Twelve soldiers go to jail for refusing orders as military prepares for violence in Hebron
Security forces are preparing for the possibility of violent clashes this morning as they evacuate two Jewish families living in the wholesale market in the West Bank city of Hebron. Hundreds of settlers and right-wing protesters are expected to attempt to stop the evacuation.
However, leaders of the Hebron Jewish community said yesterday that while they will struggle resolutely against the evacuation, they will not initiate violence. Security forces were not officially negotiating with the settlers ahead of the evacuation, but indirect efforts were being made in a bid to keep it non-violent.
"Today we are preparing for a struggle," said Gerson Bar-Kochba, one of the settlers living in the marketplace. "We won't leave the marketplace voluntarily. We've already been here. The struggle will be resolute, but non-violent. It will be the police forces, not the residents, who determine the level of violence. We do not plan to use violence." Some 3,000 security personnel - from the IDF, police force and Border Police - will be involved in the evacuation. Security forces began deploying to the Hebron area last night to prepare for the mission. The police force will be responsible for the evacuation itself, the Border Police will be dealing with any disturbances, and the IDF is in charge of securing the outer security ring, meant to keep protesters away from the Hebron area.

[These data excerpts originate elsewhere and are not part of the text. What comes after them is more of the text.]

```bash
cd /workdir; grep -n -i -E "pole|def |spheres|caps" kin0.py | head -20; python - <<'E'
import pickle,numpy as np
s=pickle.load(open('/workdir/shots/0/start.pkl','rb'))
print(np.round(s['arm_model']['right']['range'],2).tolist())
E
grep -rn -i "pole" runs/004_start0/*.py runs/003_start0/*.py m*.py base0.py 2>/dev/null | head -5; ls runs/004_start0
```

Meanwhile, 12 Israel Defense Forces soldiers in the Duchifat Battalion refused orders yesterday to take part in the evacuation, in the most wide-scale military refusal since the disengagement from Gaza two years ago. They were brought before a disciplinary hearing last night, on the orders of GOC Central Command Gadi Shamni. Shamni also decided the soldiers will no longer be allowed to serve in combat units.
"This is a phenomenon that endangers the basis on which the IDF operates, as an army of the people in a democratic country, and its obligation to carry out the tasks assigned to it," Shamni said.
The IDF spokesman said the army would not accept refusal of orders.
"The IDF will act firmly against any display of refusal among its soldiers," the IDF spokesman said. "IDF soldiers are not authorized to choose their assignments, no matter how difficult they are. The IDF will continue to act and carry out the task imposed upon it by the political echelon, and every instance of refusal will be disciplined with great severity."
Nearly 40 soldiers had initially informed their commanders that they would not be able to take part in blocking roads around Hebron, citing reasons of conscience. Their commanders convinced all but 12 of them to change their minds: 10 new recruits and their two squad commanders. Most are in the hesder program, which combines Torah study with military service. The refusal has the support of right-wing rabbis and far-right activists.
The Hebron Jewish committee, for its part, said yesterday that the evacuation will not keep Jews from moving back to the marketplace.
This will be Defense Minister Ehud Barak's first test in his current post vis-a-vis the settlers, with the exception of the IDF's resounding failure at Homesh, where settler youth have continued for weeks to visit the remains of the outpost at their will.
The lack of media coverage at Homesh, however, has made the settlers' victory there nearly inconsequential.
Some speculate that the state has an interest in a violent confrontation, which would show the U.S. administration that the Olmert-Barak government, in contrast to that of Olmert-Peretz, is not afraid of the settlers and is taking steps to enforce the law in the territories.
The settlers, for their part, also have reasons to favor a confrontation. In their view, the state deceived them by failing to honor a promise to let them return to the Hebron market stores they left a year and a half ago. The two-year anniversary of the Gush Katif "deportation" is nigh, and the summer vacation means that hundreds of schoolchildren are ready and willing to reenact their struggle.
The only party who has nothing to gain from a violent confrontation is the IDF, which for years has preferred to reach a compromise with the settlers whenever possible.